The European embargo against Russia, which alone accounts for 11% of world production of black gold, raises the threat of a new surge in the price. But for the EU, it is above all an indispensable pressure tool against the Kremlin.
Threats to the industrial sector
If the banking and financial system has so far managed to cushion the shock of Western sanctions, some sectors are still hit hard by these measures. This is particularly the case for the automobile industry, which in April recorded a abysmal drop of 78.5% of vehicle sales, compared to the same month last year.
A fall which is explained by the conjunction of the embargo on electronic components imposed by the West, the departure of several international companies such as Nissan, Mercedes-Benz, Volkswagen or Renault as well as the context of international shortage.
“While post-Covid demand is very strong, some Chinese factories are still operating at slow speed, such as in the Shanghai region, still impacted by the pandemic,” explains Philippe Waechter. “For other Asian producers of electronic components such as South Korea, Taiwan or Japan, which have good relations with the West, Russia is far from being a priority market”.

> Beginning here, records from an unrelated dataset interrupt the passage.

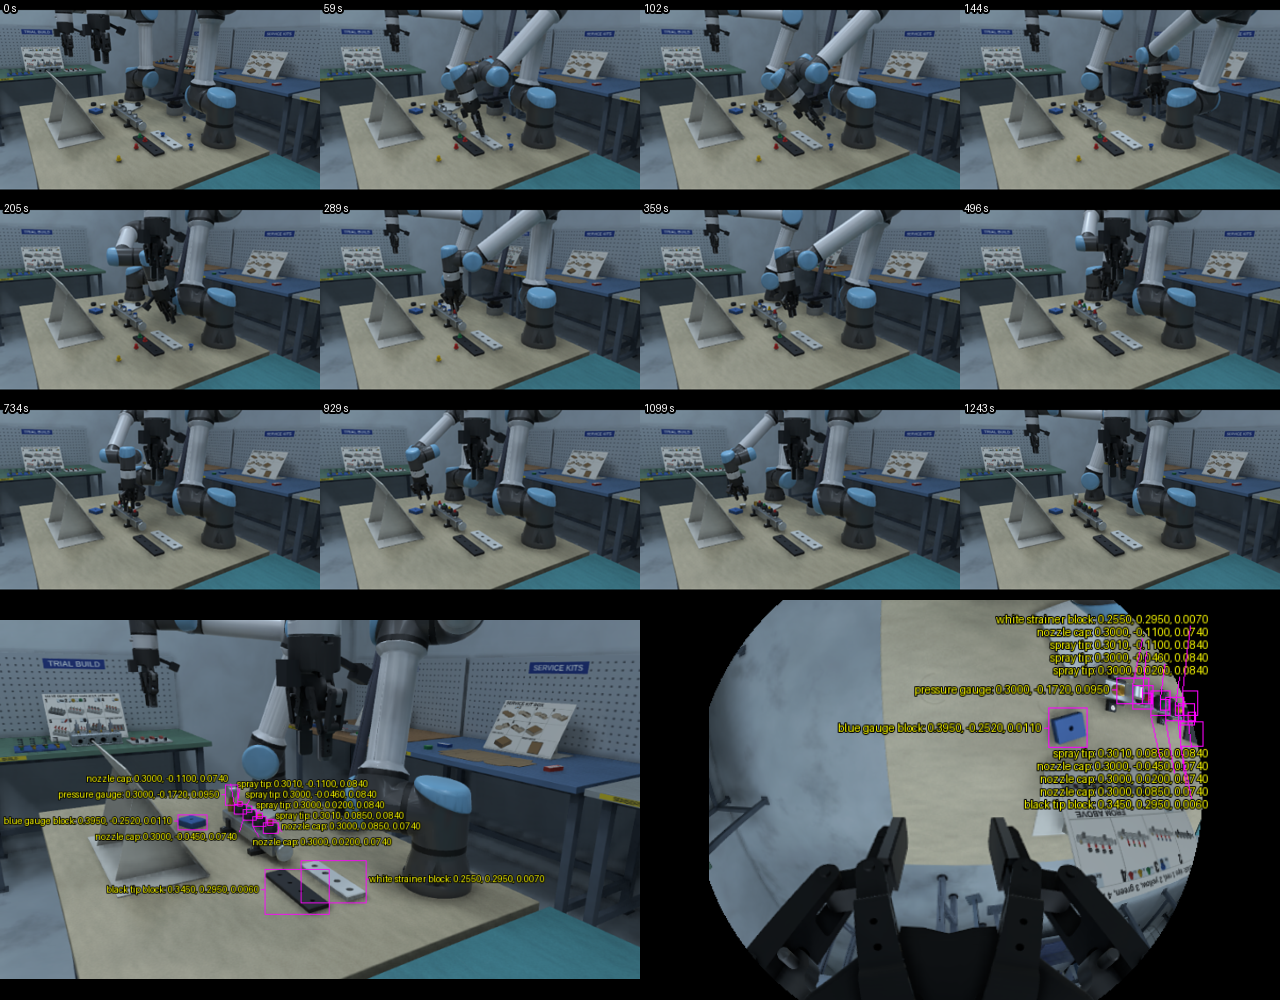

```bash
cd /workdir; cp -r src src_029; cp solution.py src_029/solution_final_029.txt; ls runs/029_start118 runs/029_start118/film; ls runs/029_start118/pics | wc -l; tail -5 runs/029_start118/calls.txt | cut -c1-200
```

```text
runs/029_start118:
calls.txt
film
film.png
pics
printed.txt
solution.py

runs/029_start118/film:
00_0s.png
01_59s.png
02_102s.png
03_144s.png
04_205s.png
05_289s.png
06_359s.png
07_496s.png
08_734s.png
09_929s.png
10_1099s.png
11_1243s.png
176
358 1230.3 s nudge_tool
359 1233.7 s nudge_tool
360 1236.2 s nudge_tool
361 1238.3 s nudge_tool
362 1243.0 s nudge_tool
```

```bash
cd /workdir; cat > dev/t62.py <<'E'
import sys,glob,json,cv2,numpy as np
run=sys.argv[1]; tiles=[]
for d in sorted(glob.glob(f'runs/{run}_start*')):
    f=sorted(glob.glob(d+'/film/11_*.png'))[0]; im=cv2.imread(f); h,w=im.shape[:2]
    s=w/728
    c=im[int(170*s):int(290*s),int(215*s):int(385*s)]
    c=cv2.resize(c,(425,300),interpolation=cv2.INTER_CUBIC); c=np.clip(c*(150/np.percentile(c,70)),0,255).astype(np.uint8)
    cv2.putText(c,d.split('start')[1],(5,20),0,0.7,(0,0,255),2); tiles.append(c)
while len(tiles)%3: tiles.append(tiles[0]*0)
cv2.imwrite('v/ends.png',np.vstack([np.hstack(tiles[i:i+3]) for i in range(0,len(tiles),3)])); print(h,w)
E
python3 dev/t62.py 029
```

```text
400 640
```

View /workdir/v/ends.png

Faced with the same supply disruptions, the Russian aviation industry must also deal with the closure of airspace imposed by Europe, the United States, the United Kingdom and Canada. Measures which considerably slowed down activity and generated a ticket price explosion from Russia.
However, according to official figures for April, certain sectors of activity have been relatively spared from the sanctions, such as oil and mining extraction or manufacturing production, which recorded drops of 1.6 and 2.1% compared to April 2021. At the same time, the pharmaceutical and beverage industries recorded double-digit growth.
Medium and long term consequences
“For the moment, the official figures do not show a strong general drop in production” underlines Julien Vercueil. “The initial impact has been more or less absorbed, despite a significant inflationary peak. But in the medium and long term, the decoupling of Russia from Western economies will have serious consequences in terms of the level of life and technological capacities. The relationship with Asia can limit the damage, but in my opinion it will remain insufficient to fully offset them”.
“Russia is cushioning the blow today but what about its ability to bounce back?” asks Philippe Waechter. “Because not only does this war monopolize state revenues, but it also deprives Russia of the transfer of technology provided by Western companies. This represents a considerable innovation deficit that Moscow will have a hard time making up for, unless dramatically increase its dependence on China.”
In May, the Russian Ministry of Economy indicated that it forecast a contraction of the economy of around 7.8% to 8.8% for the year 2022, before a return to growth in 2023 thanks to a “structural transformation” of the economy. This would be the largest annual GDP drop in the last twenty years for the country.